What’s the deal with there being so few KLIA taxis? Why couldn’t, say, "normal" taxis go to the airport to pick up passengers? Well, guess what. I was chatting with my regular taxi guy and I asked him the same question: Why, after you drop me off at Departures, can’t you just hang around the pick up the passengers at Arrival?
He told me he doesn’t do that for two reasons. One, the airport taxis have lost almost 50 per cent of their business to Uber, a situation so desperate that they’ve clamped down on any other non-airport cab taking away their business. Two, even in the past when there were fewer restrictions on cabs picking up folks, my driver sometimes waited up to six hours to get a fare. In that time, with some luck, he could make RM200-300 in the city.
And you thought your job sucked, didn’t you?
So, back to me at the Airport Taxi Counter, and let’s do the Math, shall we?
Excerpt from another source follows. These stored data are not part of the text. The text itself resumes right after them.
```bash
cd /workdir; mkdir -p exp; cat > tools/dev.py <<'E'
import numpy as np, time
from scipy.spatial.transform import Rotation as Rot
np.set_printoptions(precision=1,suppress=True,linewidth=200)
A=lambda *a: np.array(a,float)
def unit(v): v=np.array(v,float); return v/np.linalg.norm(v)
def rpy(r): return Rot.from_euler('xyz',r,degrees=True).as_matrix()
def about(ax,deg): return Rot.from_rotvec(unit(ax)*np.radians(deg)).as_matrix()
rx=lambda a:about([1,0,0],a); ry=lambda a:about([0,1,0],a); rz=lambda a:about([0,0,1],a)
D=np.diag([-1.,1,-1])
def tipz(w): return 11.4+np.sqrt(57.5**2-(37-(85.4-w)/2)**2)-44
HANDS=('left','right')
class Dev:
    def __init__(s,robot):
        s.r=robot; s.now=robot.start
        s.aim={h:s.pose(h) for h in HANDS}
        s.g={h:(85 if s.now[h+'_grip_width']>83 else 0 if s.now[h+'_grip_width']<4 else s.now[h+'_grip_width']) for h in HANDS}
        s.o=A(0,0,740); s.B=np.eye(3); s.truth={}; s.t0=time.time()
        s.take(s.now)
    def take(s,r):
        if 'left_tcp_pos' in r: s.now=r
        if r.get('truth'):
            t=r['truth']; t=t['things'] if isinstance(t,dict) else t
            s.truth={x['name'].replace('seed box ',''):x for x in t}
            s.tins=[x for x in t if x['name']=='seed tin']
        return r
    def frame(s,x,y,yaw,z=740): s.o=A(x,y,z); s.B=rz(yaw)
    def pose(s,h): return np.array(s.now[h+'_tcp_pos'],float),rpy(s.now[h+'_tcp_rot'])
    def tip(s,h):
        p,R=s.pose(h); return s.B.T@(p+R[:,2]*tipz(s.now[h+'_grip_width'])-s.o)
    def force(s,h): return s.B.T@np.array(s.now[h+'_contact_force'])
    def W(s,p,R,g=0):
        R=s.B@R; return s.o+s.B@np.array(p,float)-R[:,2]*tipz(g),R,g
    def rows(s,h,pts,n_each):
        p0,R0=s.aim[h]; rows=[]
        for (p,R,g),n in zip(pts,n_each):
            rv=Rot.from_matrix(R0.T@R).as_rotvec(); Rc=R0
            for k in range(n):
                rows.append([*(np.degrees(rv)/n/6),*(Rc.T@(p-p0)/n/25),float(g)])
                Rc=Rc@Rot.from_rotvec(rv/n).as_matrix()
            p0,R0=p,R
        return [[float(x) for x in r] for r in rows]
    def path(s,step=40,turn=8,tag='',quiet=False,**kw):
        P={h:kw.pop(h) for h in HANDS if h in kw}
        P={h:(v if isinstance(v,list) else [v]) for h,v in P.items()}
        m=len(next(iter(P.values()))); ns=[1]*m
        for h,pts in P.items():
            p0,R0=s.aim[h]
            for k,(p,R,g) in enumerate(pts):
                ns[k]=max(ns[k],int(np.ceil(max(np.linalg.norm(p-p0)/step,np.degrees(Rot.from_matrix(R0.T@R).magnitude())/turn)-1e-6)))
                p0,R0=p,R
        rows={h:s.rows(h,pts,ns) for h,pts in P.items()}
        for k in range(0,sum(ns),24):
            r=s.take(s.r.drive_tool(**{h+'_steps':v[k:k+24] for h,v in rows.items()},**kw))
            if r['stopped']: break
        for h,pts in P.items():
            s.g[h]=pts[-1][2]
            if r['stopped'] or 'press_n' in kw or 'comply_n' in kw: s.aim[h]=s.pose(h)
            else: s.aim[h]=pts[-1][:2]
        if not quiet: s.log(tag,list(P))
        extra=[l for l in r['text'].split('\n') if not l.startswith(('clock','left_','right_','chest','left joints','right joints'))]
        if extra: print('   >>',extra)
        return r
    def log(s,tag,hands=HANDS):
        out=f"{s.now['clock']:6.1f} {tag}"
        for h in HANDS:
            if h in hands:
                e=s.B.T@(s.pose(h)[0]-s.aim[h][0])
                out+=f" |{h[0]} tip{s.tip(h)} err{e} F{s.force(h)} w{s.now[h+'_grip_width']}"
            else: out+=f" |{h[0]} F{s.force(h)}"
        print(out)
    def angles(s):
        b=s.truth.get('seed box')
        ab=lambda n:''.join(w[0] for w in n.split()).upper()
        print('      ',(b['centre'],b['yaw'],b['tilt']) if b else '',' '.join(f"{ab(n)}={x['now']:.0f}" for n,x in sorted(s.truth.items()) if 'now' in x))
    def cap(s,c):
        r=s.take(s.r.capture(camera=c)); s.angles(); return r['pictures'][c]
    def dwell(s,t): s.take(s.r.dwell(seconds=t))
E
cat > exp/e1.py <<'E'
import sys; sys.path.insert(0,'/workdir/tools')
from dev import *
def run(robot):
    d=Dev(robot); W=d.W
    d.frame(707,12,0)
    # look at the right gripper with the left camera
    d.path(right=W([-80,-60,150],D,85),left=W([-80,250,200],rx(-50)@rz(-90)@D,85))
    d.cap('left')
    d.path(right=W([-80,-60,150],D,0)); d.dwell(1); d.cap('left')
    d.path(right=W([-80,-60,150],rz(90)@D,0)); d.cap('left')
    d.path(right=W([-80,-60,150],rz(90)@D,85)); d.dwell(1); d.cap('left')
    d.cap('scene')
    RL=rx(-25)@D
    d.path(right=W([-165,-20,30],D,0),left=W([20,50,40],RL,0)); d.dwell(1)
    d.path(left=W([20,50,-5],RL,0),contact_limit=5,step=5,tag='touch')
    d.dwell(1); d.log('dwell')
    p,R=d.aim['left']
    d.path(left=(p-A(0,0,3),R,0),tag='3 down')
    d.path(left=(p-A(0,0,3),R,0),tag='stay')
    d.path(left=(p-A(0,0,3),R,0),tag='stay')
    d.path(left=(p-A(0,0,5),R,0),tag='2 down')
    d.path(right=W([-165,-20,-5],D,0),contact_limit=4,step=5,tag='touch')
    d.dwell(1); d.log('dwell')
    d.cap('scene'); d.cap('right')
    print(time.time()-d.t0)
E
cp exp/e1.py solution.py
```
I wait in Airport No Man’s Land for an hour until the taxis come back to the airport. After which I must wait another hour to actually get into the cab on account of the two million passengers waiting along with me. Assuming the taxi isn’t blocked by a horde of angry folks who’ve been transformed into taxi-invading zombies, I’ll be stuck in traffic for the better part of two to three hours on the highway.
So adding up the hours: 1 + 1 + 2 (or 3)? That’s about 20 hours from the time I roll my trolley out of the carousel until the time I open my front door. Wouldn’t it be better to walk home instead?
(I live in Ara Damansara, by the way, which is Polish for "Near To The Old Airport." KLIA to Ara Damansara usually takes about 45 minutes of driving but today it looked like I could be travelling 45 light-years.)
Eventually I took the KLIA Express back home. Other than the fact that the train was packed tighter than 10 whales in a sardine can, plus the fact that KL Sentral felt like a mutated pasar malam where the signboards threatened to devour you, plus the fact that the LRT ticketing machines stretched to Bangkok and back, plus the fact that I was clutching four pieces of luggage and sweating like a steamed fish – it wasn’t a bad experience.
So here’s one evening-saving tip from yours truly: Cancel all your flights into KLIA on a Friday afternoon. Land either before lunch or after supper. In the event you can’t retime your flight, get onto the plane, knock on the cockpit door and persuade the pilot to punch in the coordinates for Melbourne instead.
Sure it’s a longer flight. But you’ll get a cab from the airport without waiting for water to emerge on Mars. And all you gotta do is endure a few more hours inside a metal tube 30,000 feet in the air with hundreds of people with varying degrees of mental health – what can possibly go wrong?
* This is the personal opinion of the columnist.